Arizona Group Wins $240,000 Settle With CSU In Anti-Abortion Speaker Case

SAN DIEGO – On Tuesday, a federal lawsuit brought by attorneys with the Arizona-based Alliance Defending Freedom against California State University–San Marcos came to an end after the university agreed to revise student fee policies and pay more than $240,000. The agreement comes after a federal court ruled last summer that those policies unconstitutionally discriminated against views the university didn’t favor.

Alliance Defending Freedom attorneys filed the lawsuit that prompted the policy and procedure changes on behalf of the campus chapter of Students for Life.

Under the agreement, the CSU chancellor’s office will within 90 days issue a system-wide policy on viewpoint-neutral spending of student association funds on speeches.

The chancellor’s office issued a statement saying the court found the auxiliary’s funding process wasn’t identified or documented adequately but that the court didn’t make any finding that viewpoint discrimination had taken place.

California State University is the largest four-year university system in the United States, with almost half a million students and 23 campuses.

In 2017, the Students for Life chapter filed the lawsuit, challenging the university’s funding policies used to fund groups with favored views, according to Alliance Defending Freedom. At the same time, the university prevented a pro-life organization and its campus president, Nathan Apodaca, from accessing student funding to promote their views.

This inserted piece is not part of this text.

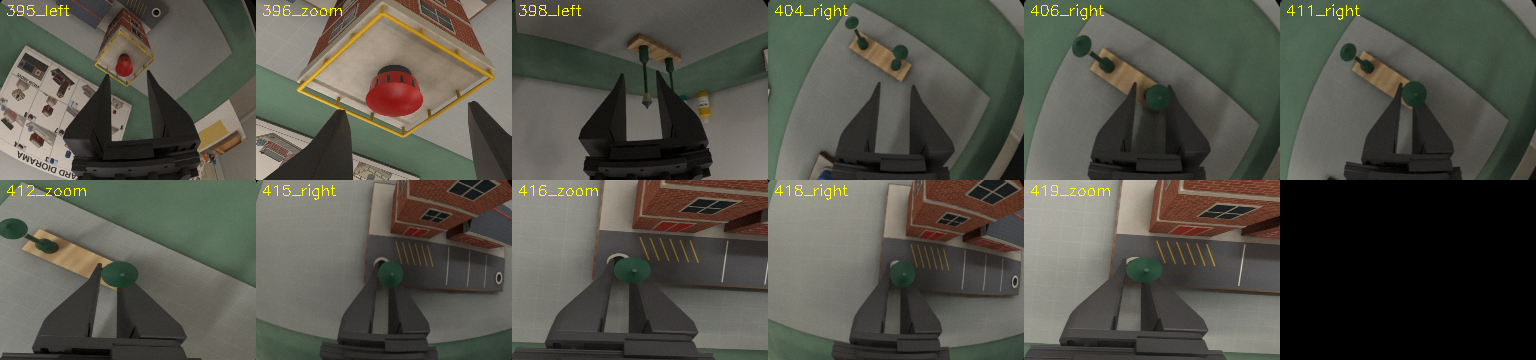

Attorneys noted that the university funded the Gender Equity and the LGBTQA Pride Center with almost $300,000 in mandatory fees while denying Students for Life $500 in funding to host a visiting speaker on “Abortion and Human Equality” to provide a contrasting view.

In August 2019, a federal district court struck down the CSU–San Marcos policy of “back room deliberations” that lead to unequal treatment of student groups and directed both sides to reach an agreement on the policy issues raised in the lawsuit.

CSU–San Marcos has more than 100 recognized student groups. In the 2016-2017 academic year, the Gender Equity Center and the LGBQTA Pride Center received a combined $296,498 to funds its activities—57 times more than all other 100 student groups combined—compared to the less than $6,000 that was actually distributed to all 100 other student groups.

During the same school year, Students for Life applied for a $500 “Leadership Funding” grant to host pro-life speaker and University of North Carolina–Wilmington Professor Mike Adams to provide an alternative view. Even though Apodaca and other Students for Life members paid the same mandatory student activity fees that all students pay as a condition of enrollment, he and his pro-life peers were denied equal access to those fees to bring Adams to campus.

“We’re pleased that the court recognized the right of all students to be free from discrimination based on their viewpoint and that, as a result, the Cal State system will better align with the ‘inclusiveness’ and ‘individual and cultural diversity’ it touts within its community,” said ADF Senior Counsel Tyson Langhofer, director of the ADF Center for Academic Freedom in a press release. “Today’s college students will be tomorrow’s legislators, judges, commissioners, and voters, and Cal-State San Marcos now understands that it can’t force student citizens to pay for advocacy of views the university decides are orthodox while effectively excluding funding for competing views. There can be no marketplace of ideas where the government favors certain views and suppresses others.”

“Public universities have no right to use their power, including mandatory student fees, to restrict or silence speech they don’t like,” said Kristan Hawkins, president of Students for Life of America. “Because of the initiative and courage of student leaders at Cal State–San Marcos, pro-life students at public universities across California will benefit from the administration’s policy reversal. Pro-life students should have every opportunity available to them that pro-abortion students have, and anything less is a failure on the part of the university to abide by the First Amendment.”